Par la suite, à l’instigation de pères de la chrétienté désireux de constamment privilégier la tradition biblique, et sous le couvert d’un anthropocentrisme exacerbé, l’homme et l’âme (l’esprit) furent dépouillés de leurs racines transcendantes et donc universelles.
Or, qui peut oublier les envolées mystiques de Plotin ?:
"Si les âmes possédaient déjà la faculté de sentir, au moment ou elles ont été engendrées comme âmes, si donc elles ont été engendrées comme âmes pour entrer dans le devenir, il en résulte que, pour elles, entrer dans le devenir est inhérent à leur nature même." (Cf.

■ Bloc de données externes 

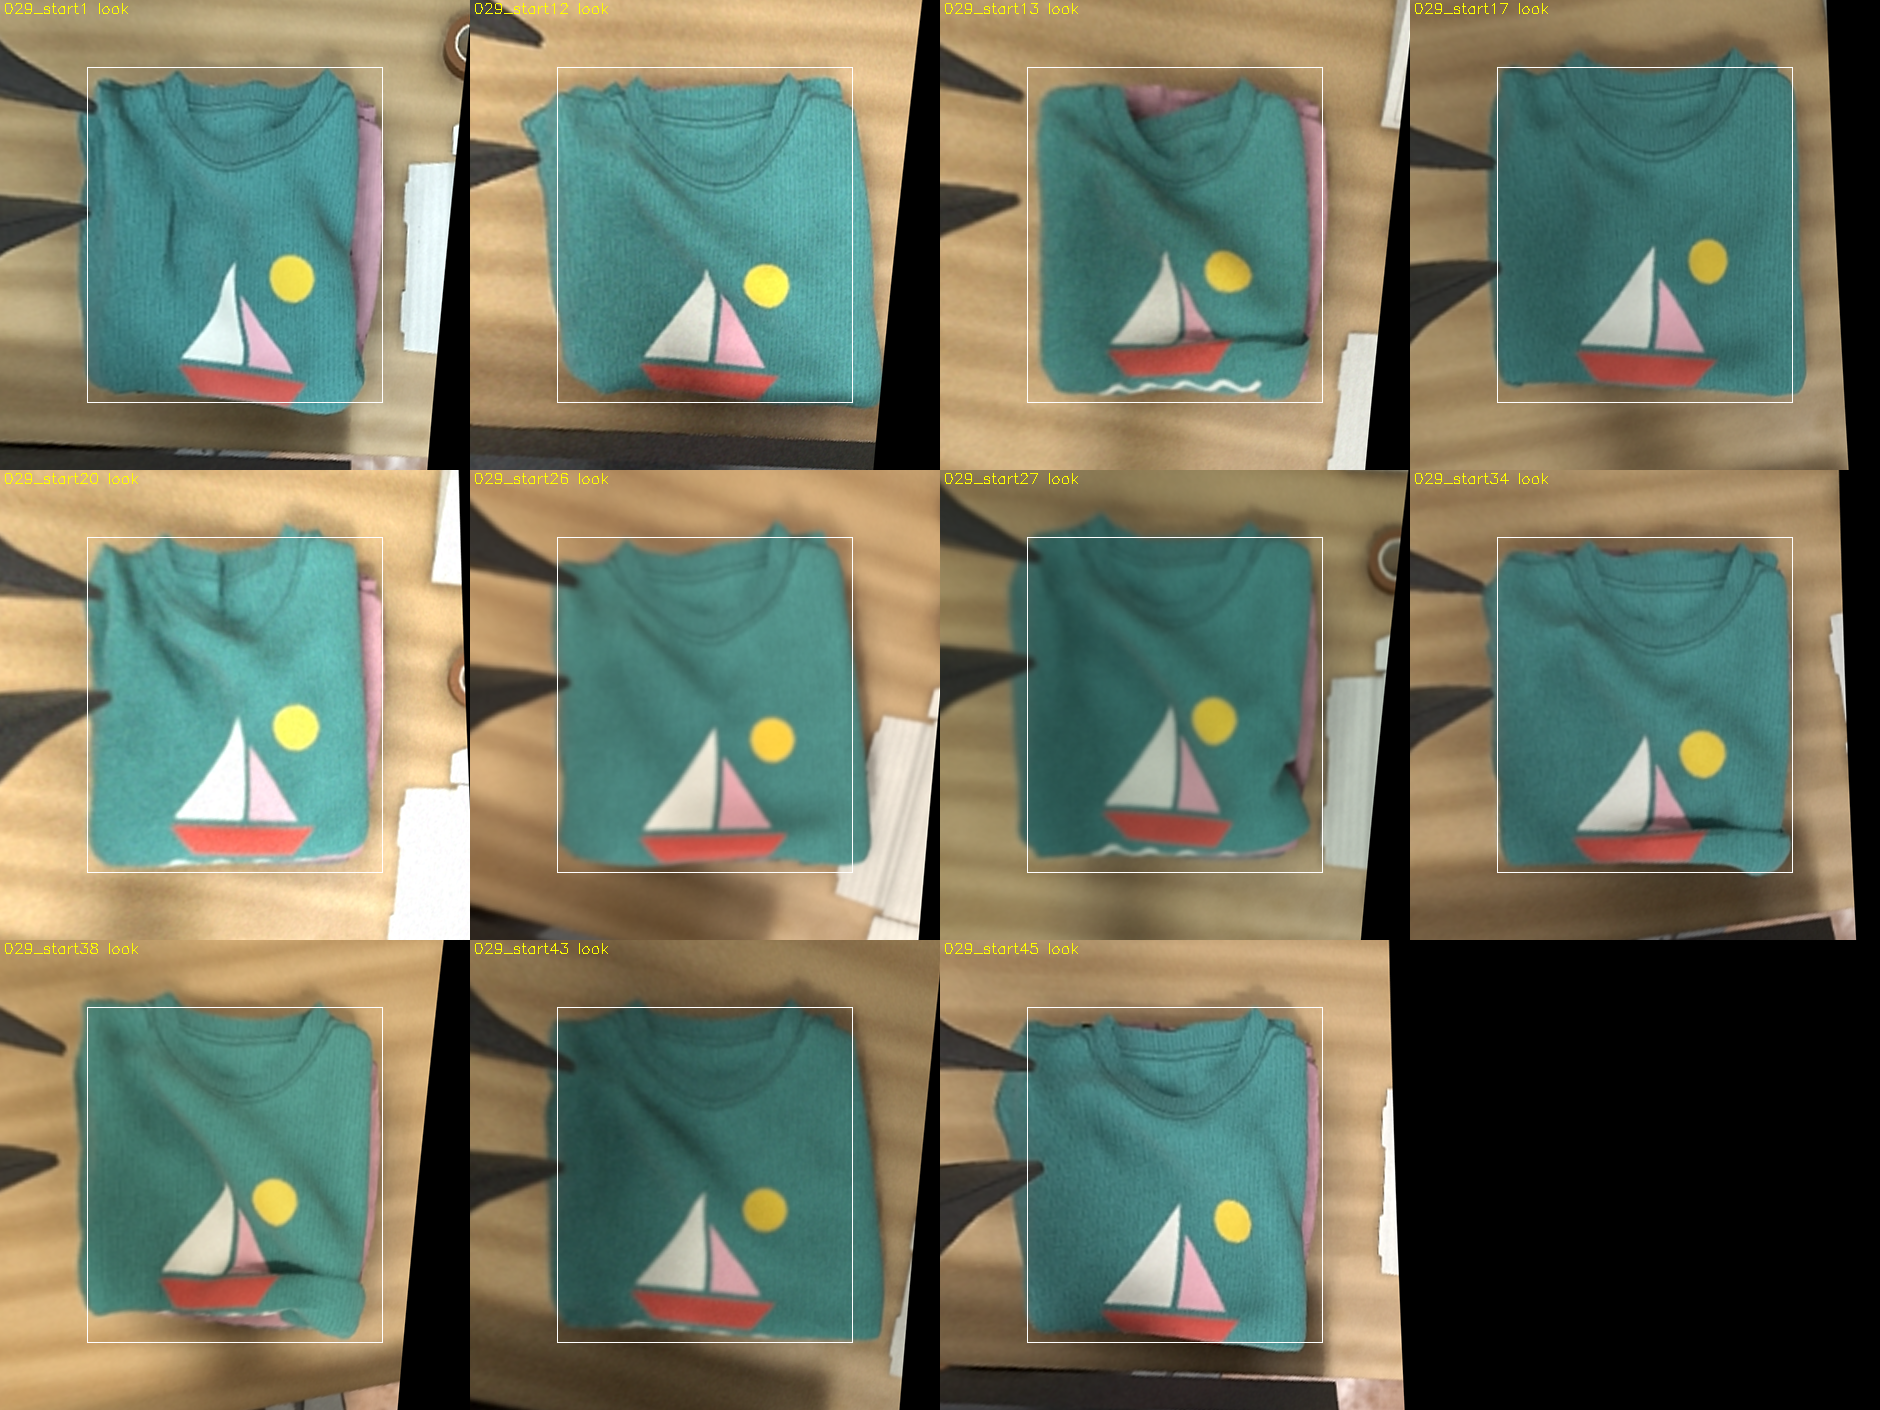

Traité 38. 1, 19),
"Mais dans la mesure où l’âme s’avance vers le "Sans Forme", étant alors dans l’incapacité totale de le saisir, parce qu’elle n’est pas délimitée par lui, ..., elle glisse et elle craint de ne rien tenir du Tout". (Cf. Traité 9 - 3, 5).
Pour ce grand mystique, quelque peu ignoré, l’âme ne relèverait donc pas directement d’un "Sans Forme", d’un "Pouvoir Unitaire", mais s’avancerait constamment vers lui.
Que pouvons-nous raisonnablement affirmer, aujourd'hui ?
Contrairement à ce que crut P.J.Barthez (1734 – 1806) fondateur de l’école vitaliste, les lois de la vie ne sont pas fondamentalement différentes des lois universelles.
Désormais les connaissances en biologie et en neurobiologie, permettent en effet d’affirmer que nous évoluons dans un cybermonde, fruit d’incessantes créations et de perpétuels recommencements, où le "sens" est omniprésent, et qu’ainsi, il n’existe aucun abysse séparant la matière inerte de la matière animée.
Hélas, cette véritable "révolution conceptuelle" s'opère sous la houlette de seuls monistes et sans grandes réactions des spiritualistes qui paraissent se satisfaire du "simplisme" scientifique
Citons ainsi les monistes qui ignorent systématiquement la prise en compte permanente des repères de valeur qui permettent d’assurer la cohérence et la dynamique de tout état du réel, inerte ou animé, perturbé ou en apparent équilibre,
et ce par le moyen d’ activités d’ordre transcendant.
Peut-on croire par exemple, que l'activité des cellules, ces insondables et immenses usines où sont programmées et synthétisées en quelques milliardièmes de seconde, des multitudes d'enzymes dont les processus de fabrication échapperont toujours à notre entendement conscient,
recouvre d’heureux bricolages ?,
peut-on croire que l'activité des cellules se déroule sans intention primordiale, voire hors de tout dessein primordial ?
Bien évidemment non, un non sans appel.